De las fiestas del orgullo gay puedo contar poco porque yo nocturna no soy, y de día el personal festivo dormía mientras yo asaltaba las calles, unas calles en las que se respiraba mucha alegría y buen rollito.
A pesar de estas pequeñas quejas me parece que voy a repetir con más frecuencia lo de volver a Madrid (siempre que no me coincida con orgullos), pasear por sus calles y respirar aires diferentes. El contraste con la endogamia rural es grande, y los contrarios siempre son buenos para la armonía. Estoy de acuerdo con Pániker cuando dice que: “Una personalidad humana es tanto más rica cuanto más antagonismos concilie”.
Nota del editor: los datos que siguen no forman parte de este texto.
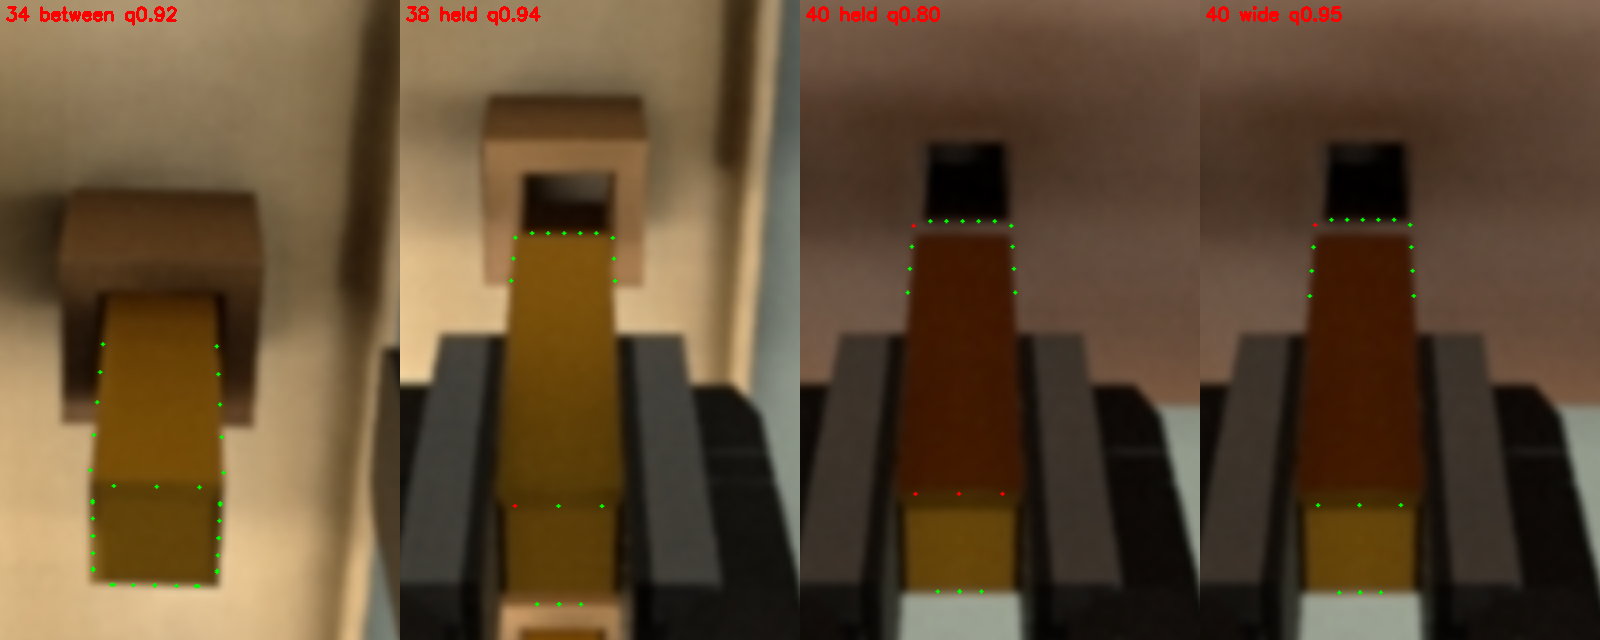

No fui a museos ni a cines. Visité a amigos a los que tenía muchas ganas de volver a ver y paseé por calles (a pesar del calor) llenas de pequeñas y fantásticas tiendas. Me cité con una amiga de la universidad, que vive fuera y que hacía cuarenta años que no nos veíamos, con la incertidumbre de cómo sería el encuentro, pero el abrazo fue muy entrañable, como si no hubiera pasado el tiempo, naturalmente en cuanto a la emoción y el cariño, las arrugas que ese tiempo nos ha dejado no las vimos ni las sentimos.
Hacía años que no iba a Madrid, por pereza desde que me hice mujer rural, pero me he vuelto a reencontrar gratamente con la ciudad que me vio nacer, crecer, aprender, disfrutar, enamorarme y tener hijos. Me ha sido grato encontrar de nuevo a un Madrid querido.
Realmente la vida es como una espiral, se mueve en secuencias circulares. Y algunos círculos llegan a darnos mucha satisfacción.